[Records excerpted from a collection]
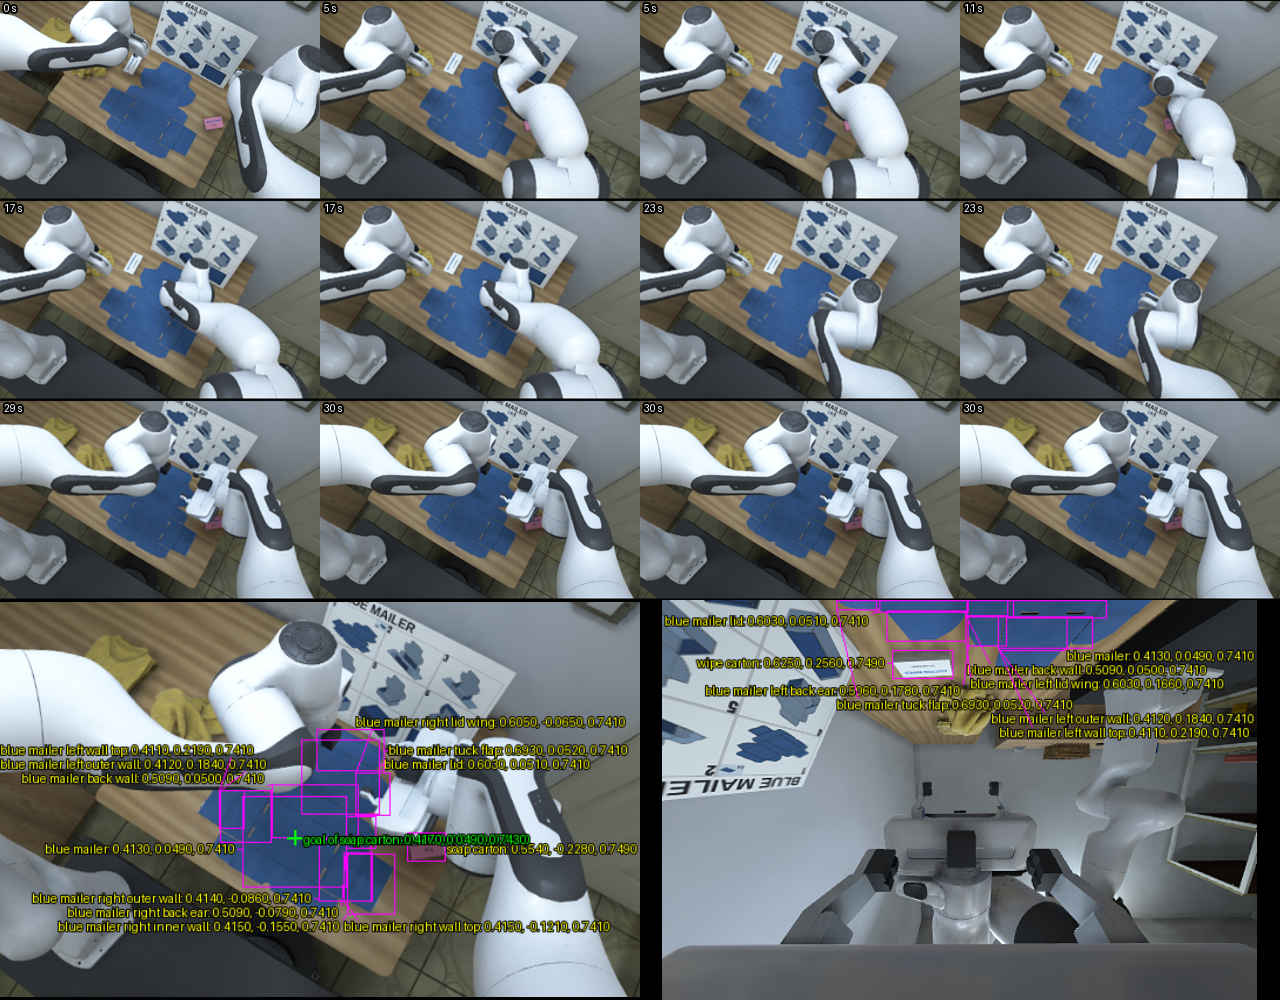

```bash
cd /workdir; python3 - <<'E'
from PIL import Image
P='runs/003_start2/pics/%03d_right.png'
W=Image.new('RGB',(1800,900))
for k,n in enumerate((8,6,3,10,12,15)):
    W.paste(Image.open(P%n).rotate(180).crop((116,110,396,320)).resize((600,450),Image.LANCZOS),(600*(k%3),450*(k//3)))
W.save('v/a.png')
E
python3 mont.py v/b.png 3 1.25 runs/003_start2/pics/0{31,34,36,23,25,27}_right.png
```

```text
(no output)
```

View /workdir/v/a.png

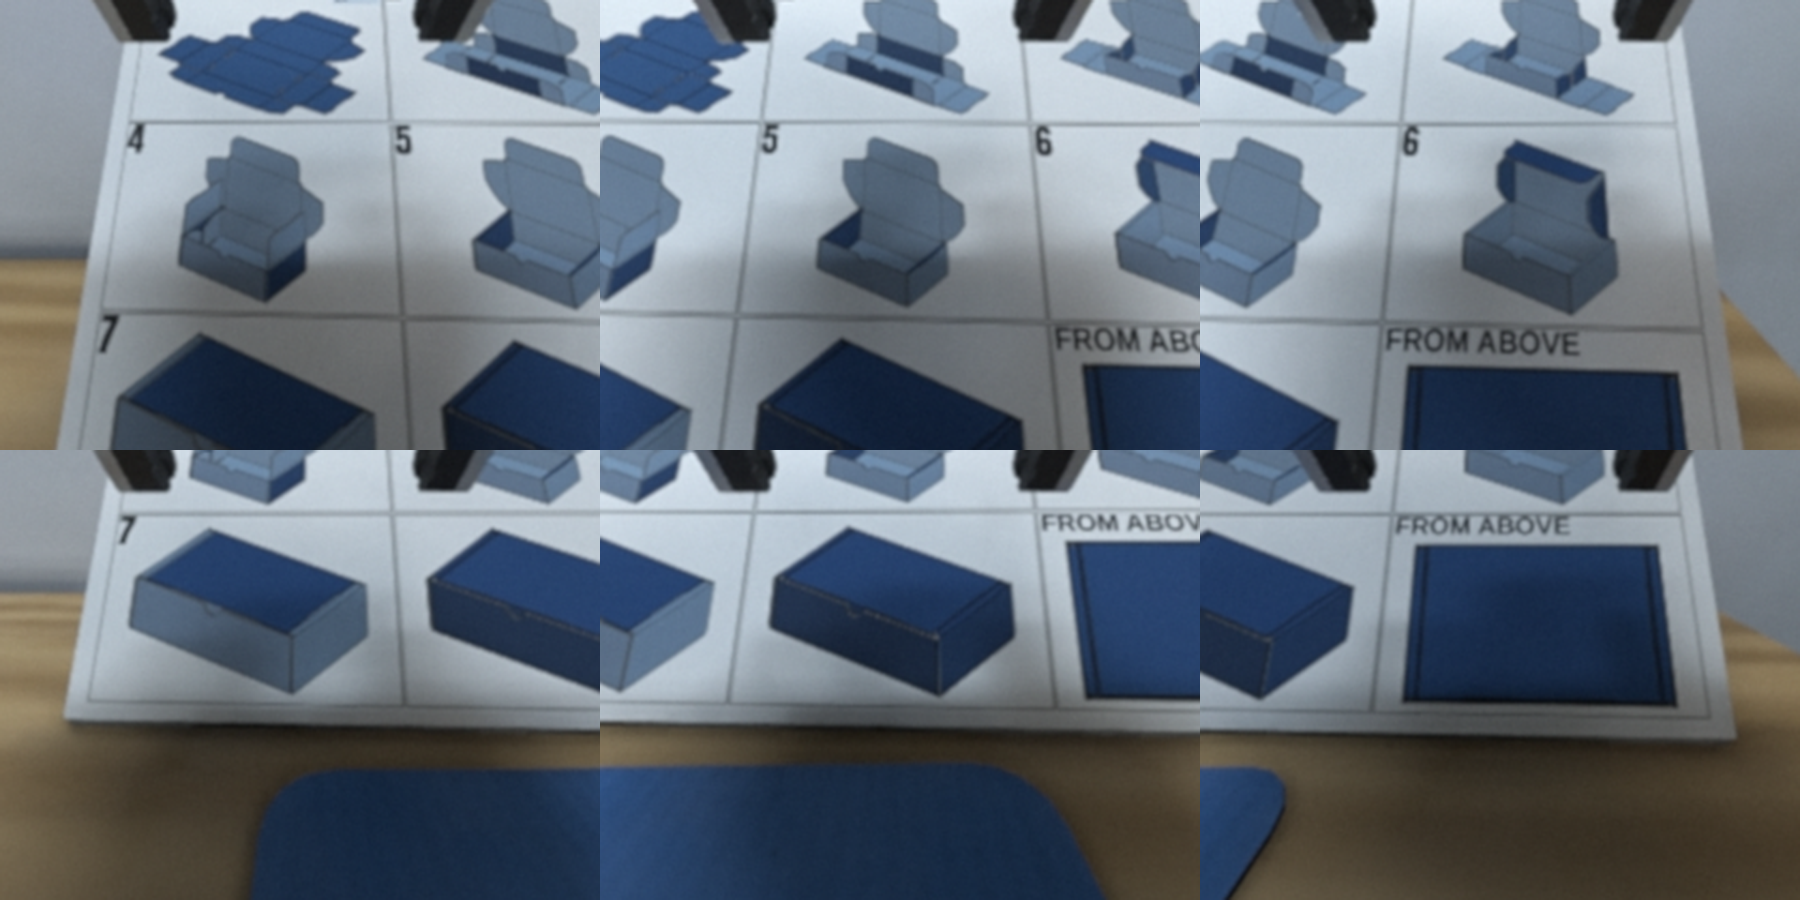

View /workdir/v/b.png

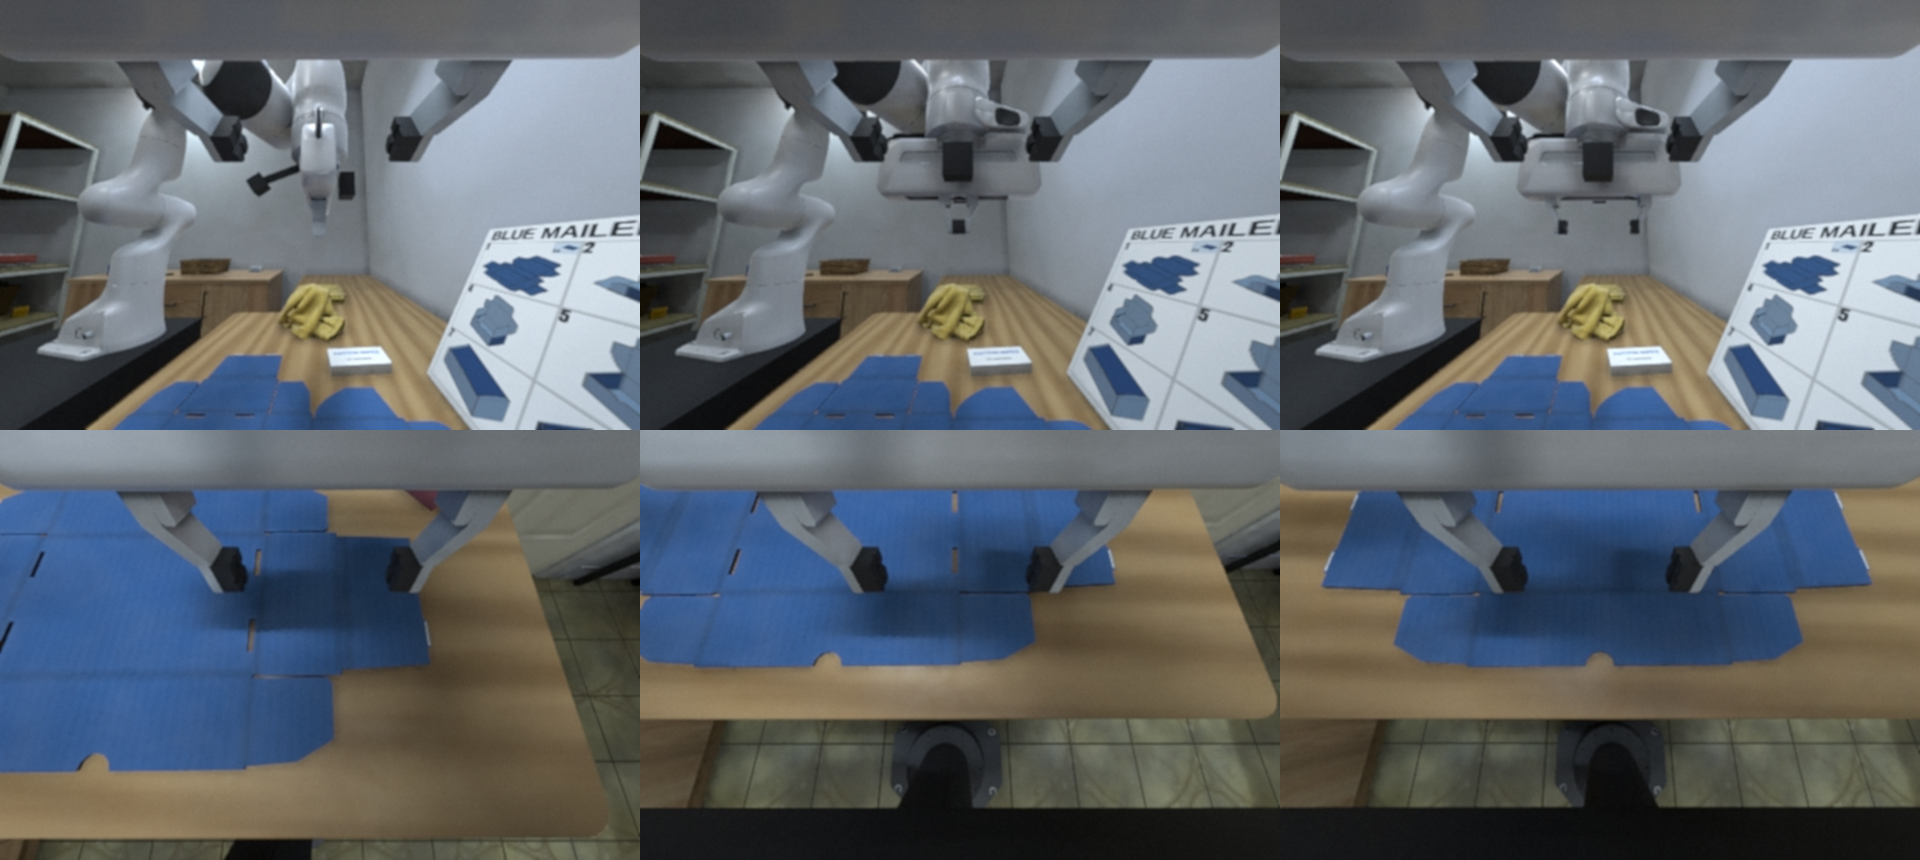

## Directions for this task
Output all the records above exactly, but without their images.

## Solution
```bash
cd /workdir; python3 - <<'E'
from PIL import Image
P='runs/003_start2/pics/%03d_right.png'
W=Image.new('RGB',(1800,900))
for k,n in enumerate((8,6,3,10,12,15)):
    W.paste(Image.open(P%n).rotate(180).crop((116,110,396,320)).resize((600,450),Image.LANCZOS),(600*(k%3),450*(k//3)))
W.save('v/a.png')
E
python3 mont.py v/b.png 3 1.25 runs/003_start2/pics/0{31,34,36,23,25,27}_right.png
```

```text
(no output)
```

View /workdir/v/a.png


View /workdir/v/b.png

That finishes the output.